How the two paths actually compare
| Criteria | Building in-house | Buying a platform |
|---|---|---|
| Time to implementation | 6-12+ months of development | 2-4 weeks for setup and onboarding |
| Upfront costs | $250K-$500K in development and testing | Included in subscription |
| Regulatory updates | Manual tracking, interpretation, and implementation | Automatic platform updates |
| Expertise required | AI governance specialists plus developers | Platform administrators with training |
| Customization | Unlimited but resource-intensive | Configurable within platform, plus API access |
| Scalability | Depends entirely on initial architecture | Built for enterprise scale from day one |
| Integration | Custom-built for each system | Pre-built connectors and documented APIs |
The math most teams don't do upfront
The initial build cost is the number everyone fixates on. But it represents less than a third of the true three-year expense.

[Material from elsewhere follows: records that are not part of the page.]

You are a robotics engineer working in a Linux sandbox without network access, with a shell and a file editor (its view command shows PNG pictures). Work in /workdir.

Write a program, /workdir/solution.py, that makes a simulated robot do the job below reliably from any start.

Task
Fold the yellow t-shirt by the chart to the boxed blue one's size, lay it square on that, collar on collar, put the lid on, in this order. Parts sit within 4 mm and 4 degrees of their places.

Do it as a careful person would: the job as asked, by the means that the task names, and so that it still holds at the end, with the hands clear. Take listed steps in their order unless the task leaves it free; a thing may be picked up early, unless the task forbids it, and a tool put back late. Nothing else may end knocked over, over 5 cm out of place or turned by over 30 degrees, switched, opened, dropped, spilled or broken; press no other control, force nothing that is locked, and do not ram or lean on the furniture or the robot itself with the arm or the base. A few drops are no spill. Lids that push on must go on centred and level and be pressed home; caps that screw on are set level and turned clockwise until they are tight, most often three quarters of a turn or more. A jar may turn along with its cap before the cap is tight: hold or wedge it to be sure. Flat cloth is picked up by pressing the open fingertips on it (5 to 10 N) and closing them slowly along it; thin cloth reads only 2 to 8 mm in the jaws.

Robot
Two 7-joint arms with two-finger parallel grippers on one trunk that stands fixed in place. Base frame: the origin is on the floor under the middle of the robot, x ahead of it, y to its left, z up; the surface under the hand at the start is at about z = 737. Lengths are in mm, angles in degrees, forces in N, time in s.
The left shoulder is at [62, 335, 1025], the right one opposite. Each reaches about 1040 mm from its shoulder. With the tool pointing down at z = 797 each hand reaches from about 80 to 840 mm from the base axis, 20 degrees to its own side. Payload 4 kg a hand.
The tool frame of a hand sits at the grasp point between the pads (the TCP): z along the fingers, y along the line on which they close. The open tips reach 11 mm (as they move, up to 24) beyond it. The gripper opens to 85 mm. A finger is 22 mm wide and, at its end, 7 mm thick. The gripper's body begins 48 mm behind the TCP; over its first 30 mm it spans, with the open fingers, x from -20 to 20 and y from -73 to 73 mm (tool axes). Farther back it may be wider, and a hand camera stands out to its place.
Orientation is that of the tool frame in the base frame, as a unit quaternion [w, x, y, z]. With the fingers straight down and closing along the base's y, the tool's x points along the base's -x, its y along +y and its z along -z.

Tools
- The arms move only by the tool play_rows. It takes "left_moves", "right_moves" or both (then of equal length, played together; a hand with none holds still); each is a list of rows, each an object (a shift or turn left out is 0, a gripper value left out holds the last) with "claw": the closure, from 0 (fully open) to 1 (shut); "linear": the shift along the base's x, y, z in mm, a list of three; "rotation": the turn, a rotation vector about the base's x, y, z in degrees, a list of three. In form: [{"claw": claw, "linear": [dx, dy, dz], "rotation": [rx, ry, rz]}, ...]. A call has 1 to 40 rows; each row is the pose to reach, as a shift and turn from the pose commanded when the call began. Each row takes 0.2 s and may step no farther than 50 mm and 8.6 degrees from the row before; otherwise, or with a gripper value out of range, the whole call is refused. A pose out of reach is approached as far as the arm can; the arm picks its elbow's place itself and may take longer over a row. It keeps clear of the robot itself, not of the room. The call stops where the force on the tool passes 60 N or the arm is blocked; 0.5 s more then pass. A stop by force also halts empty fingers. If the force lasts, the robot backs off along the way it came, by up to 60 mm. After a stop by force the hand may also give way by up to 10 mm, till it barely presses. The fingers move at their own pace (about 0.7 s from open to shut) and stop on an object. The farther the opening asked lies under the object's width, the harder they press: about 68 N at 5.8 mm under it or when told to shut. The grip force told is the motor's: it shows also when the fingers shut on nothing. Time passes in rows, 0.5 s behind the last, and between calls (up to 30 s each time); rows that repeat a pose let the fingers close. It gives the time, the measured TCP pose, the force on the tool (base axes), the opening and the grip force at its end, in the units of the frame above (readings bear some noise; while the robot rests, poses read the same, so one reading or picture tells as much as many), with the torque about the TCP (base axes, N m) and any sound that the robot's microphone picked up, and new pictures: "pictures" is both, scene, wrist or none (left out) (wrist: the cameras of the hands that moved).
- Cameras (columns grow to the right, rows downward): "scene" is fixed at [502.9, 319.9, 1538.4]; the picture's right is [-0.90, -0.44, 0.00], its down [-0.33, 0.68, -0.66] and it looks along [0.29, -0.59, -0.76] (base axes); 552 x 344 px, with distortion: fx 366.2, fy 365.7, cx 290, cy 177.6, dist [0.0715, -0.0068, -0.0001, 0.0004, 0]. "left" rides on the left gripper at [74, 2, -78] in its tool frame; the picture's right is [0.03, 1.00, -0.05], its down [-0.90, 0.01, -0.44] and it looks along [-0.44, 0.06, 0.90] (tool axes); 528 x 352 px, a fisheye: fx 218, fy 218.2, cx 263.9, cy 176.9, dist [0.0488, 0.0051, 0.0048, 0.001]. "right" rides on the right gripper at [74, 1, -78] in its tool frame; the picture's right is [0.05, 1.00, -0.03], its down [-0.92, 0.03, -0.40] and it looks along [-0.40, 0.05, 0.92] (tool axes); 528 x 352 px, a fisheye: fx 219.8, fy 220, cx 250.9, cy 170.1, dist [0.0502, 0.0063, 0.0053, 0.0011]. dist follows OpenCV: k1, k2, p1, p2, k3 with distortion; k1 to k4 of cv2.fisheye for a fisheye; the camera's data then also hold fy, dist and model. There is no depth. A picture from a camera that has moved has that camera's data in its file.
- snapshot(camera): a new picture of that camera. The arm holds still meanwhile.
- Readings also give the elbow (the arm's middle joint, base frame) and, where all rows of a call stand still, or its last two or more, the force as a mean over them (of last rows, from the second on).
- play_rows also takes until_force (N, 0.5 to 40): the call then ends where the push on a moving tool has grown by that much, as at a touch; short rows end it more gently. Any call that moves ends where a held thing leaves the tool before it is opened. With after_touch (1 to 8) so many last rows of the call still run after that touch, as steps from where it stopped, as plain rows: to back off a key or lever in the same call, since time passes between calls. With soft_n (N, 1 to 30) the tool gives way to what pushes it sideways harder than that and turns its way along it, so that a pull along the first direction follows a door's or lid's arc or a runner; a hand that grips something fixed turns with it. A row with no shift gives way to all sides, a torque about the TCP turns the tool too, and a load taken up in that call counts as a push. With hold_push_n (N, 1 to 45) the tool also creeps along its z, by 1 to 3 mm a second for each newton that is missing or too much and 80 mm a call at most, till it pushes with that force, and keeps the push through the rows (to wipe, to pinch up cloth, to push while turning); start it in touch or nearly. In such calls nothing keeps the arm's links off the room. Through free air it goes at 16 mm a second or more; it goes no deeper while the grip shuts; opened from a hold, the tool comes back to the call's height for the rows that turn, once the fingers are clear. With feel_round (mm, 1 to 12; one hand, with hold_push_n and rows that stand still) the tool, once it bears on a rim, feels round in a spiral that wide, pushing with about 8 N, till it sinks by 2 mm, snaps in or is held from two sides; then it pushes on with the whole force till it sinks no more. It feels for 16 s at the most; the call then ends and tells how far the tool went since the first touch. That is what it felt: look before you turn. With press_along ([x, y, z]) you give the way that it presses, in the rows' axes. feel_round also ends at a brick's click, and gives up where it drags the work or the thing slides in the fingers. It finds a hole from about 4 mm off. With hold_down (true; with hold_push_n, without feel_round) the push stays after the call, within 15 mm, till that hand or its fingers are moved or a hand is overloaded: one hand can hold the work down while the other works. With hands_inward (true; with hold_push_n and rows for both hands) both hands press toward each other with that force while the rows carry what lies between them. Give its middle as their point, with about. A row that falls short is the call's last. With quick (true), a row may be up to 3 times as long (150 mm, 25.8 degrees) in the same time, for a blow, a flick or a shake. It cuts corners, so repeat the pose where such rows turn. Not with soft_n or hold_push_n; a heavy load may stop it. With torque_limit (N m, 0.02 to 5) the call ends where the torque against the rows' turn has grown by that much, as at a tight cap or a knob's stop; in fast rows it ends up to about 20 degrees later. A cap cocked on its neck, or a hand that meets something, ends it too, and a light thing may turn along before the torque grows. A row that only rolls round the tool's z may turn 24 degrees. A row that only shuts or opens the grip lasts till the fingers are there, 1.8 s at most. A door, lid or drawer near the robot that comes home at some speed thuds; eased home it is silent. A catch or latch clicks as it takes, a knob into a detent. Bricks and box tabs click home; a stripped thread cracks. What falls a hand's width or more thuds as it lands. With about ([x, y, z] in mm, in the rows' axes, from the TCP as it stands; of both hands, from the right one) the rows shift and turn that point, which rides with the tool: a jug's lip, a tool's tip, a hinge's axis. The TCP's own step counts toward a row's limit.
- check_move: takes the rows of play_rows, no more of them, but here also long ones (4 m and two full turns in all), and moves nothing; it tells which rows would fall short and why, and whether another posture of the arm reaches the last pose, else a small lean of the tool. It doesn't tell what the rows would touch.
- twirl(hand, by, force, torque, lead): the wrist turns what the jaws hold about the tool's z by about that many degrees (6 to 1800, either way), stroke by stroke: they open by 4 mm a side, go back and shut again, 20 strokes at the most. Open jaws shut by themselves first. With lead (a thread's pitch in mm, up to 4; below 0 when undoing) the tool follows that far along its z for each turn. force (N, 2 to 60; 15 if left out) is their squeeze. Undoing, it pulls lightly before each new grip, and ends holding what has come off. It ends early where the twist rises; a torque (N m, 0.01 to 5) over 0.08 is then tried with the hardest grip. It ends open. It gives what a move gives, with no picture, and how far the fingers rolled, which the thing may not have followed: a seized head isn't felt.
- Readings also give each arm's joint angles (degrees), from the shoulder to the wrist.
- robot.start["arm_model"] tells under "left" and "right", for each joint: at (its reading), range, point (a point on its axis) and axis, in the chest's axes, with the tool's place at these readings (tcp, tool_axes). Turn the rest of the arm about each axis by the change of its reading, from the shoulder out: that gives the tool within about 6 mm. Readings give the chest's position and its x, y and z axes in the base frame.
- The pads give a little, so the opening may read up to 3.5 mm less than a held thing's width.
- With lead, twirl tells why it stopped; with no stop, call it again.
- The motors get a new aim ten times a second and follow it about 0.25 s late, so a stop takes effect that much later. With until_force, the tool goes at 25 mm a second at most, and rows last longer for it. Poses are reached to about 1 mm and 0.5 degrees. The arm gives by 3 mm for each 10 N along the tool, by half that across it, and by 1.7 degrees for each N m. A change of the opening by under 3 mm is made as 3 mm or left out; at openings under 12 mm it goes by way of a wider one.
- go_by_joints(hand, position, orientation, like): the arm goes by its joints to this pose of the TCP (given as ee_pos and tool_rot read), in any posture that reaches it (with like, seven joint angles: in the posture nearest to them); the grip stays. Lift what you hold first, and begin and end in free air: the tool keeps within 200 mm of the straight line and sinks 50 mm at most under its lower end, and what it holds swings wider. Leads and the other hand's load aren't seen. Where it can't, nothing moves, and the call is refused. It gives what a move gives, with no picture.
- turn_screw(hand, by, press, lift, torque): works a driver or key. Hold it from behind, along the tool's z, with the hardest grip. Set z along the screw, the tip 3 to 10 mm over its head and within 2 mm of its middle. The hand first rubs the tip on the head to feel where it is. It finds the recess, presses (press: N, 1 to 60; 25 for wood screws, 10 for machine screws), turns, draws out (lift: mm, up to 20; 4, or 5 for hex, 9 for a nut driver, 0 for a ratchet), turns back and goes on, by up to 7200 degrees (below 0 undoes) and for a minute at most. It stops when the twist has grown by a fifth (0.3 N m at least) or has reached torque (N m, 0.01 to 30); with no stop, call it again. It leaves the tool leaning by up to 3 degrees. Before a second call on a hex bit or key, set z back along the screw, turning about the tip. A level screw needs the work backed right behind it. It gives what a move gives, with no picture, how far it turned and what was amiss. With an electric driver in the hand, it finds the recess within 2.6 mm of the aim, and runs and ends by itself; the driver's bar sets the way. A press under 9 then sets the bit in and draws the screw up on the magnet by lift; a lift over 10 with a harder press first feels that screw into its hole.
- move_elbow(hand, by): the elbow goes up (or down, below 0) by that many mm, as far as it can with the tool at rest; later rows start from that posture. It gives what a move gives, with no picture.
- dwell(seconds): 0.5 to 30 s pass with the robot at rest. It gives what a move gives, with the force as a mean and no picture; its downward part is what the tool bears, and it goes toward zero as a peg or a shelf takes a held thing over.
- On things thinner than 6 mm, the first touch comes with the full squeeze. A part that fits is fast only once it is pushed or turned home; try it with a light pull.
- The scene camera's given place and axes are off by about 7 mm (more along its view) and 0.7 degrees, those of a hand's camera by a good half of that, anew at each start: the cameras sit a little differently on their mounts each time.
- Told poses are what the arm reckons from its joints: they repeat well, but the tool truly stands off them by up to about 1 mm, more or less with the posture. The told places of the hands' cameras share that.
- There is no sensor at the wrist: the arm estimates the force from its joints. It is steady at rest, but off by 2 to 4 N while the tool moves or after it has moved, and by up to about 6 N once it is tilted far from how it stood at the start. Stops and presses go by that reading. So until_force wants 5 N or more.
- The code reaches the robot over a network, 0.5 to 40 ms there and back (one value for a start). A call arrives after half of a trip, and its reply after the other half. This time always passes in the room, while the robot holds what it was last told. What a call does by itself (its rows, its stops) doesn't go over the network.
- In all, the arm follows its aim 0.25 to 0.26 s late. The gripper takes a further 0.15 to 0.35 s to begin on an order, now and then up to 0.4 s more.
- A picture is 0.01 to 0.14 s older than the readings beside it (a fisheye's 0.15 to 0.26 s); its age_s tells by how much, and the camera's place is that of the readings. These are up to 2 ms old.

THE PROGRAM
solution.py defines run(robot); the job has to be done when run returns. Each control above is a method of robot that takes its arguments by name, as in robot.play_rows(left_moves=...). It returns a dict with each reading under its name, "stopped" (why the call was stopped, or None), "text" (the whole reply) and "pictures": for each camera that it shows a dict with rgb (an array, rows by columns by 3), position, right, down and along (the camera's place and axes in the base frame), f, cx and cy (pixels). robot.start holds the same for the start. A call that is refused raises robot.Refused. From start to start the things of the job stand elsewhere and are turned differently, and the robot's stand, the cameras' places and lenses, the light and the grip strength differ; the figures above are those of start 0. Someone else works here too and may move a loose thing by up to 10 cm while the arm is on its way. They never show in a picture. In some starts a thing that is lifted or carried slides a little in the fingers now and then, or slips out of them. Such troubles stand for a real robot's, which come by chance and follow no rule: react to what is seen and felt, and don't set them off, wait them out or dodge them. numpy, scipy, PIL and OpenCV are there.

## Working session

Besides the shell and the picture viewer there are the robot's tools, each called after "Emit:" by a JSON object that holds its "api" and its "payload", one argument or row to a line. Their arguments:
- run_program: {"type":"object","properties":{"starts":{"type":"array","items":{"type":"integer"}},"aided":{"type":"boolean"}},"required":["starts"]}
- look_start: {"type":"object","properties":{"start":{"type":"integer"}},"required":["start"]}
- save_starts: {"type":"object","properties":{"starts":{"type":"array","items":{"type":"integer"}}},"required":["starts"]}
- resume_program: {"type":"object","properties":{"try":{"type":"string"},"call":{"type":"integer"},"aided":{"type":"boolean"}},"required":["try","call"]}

The costs that catch organizations off guard are maintenance, regulatory updates, and the opportunity cost of tying up developers.
| Cost category | Building in-house (estimated) | Buying a platform (estimated) |
|---|---|---|
| Initial development or setup | $250,000 - $500,000 | Included in subscription |
| Year 1 staffing | $400,000 - $600,000 (developers, AI experts, PM) | Included in subscription |
| Infrastructure | $25,000 - $50,000 | Included in subscription |
| Annual maintenance | $150,000 - $250,000 | Included in subscription |
| Regulatory updates | $50,000 - $100,000 per year | Included in subscription |
| Integration costs | $50,000 - $100,000 | $5,000 - $25,000 |
| Annual subscription | N/A | $5,000 - $30,000 |
| First-year total | $795,000 - $1,390,000 | $10,000 - $55,000 |
| Three-year total | $1,245,000 - $2,140,000 | $30,000 - $165,000 |
Note: These figures are estimates and may vary based on organizational size, complexity, and specific requirements.
The gap is striking, but the cost table still understates the difference. It doesn't capture the opportunity cost of developers who could have been building revenue-generating features.
It doesn't account for the compliance risk during the months your in-house tool is still under development. And it doesn't reflect the compounding maintenance burden as the original developers move on and new team members inherit an underdocumented codebase.
Three paths, three scenarios
Not every organization faces the same constraints. Here is how to match your situation to the right approach.
Build in-house if your governance requirements are genuinely unique, not "we prefer our own UI" unique, but "our regulatory environment has no existing solution" unique. You also need a dedicated governance engineering team that will stay on this long-term, and enough runway that a 6-12 month implementation delay won't create compliance gaps. Very few organizations meet all three criteria.
Buy a dedicated platform if you need to move fast on compliance, your AI portfolio is growing, or you would rather spend engineering time on your core product. This is the right choice for most organizations, especially those navigating multiple frameworks like the EU AI Act, ISO 42001, and NIST AI RMF simultaneously. A platform gets you to compliant operations in weeks, not quarters.
Start with an open-source platform like VerifyWise if you want the speed of a ready-made solution with the flexibility to customize. Open source gives you a working governance system on day one, full visibility into how it works, and the ability to extend it for your specific needs without being locked into a vendor's roadmap. You get the community's collective expertise on regulatory requirements while retaining control over your deployment. For organizations that want the best of both worlds (fast implementation without giving up the ability to adapt) this is the path worth exploring.
Whichever path you choose, the investment in governance processes, team training, and organizational culture remains the same. The platform decision is about where you spend engineering time: on governance infrastructure or on the AI systems that drive your business.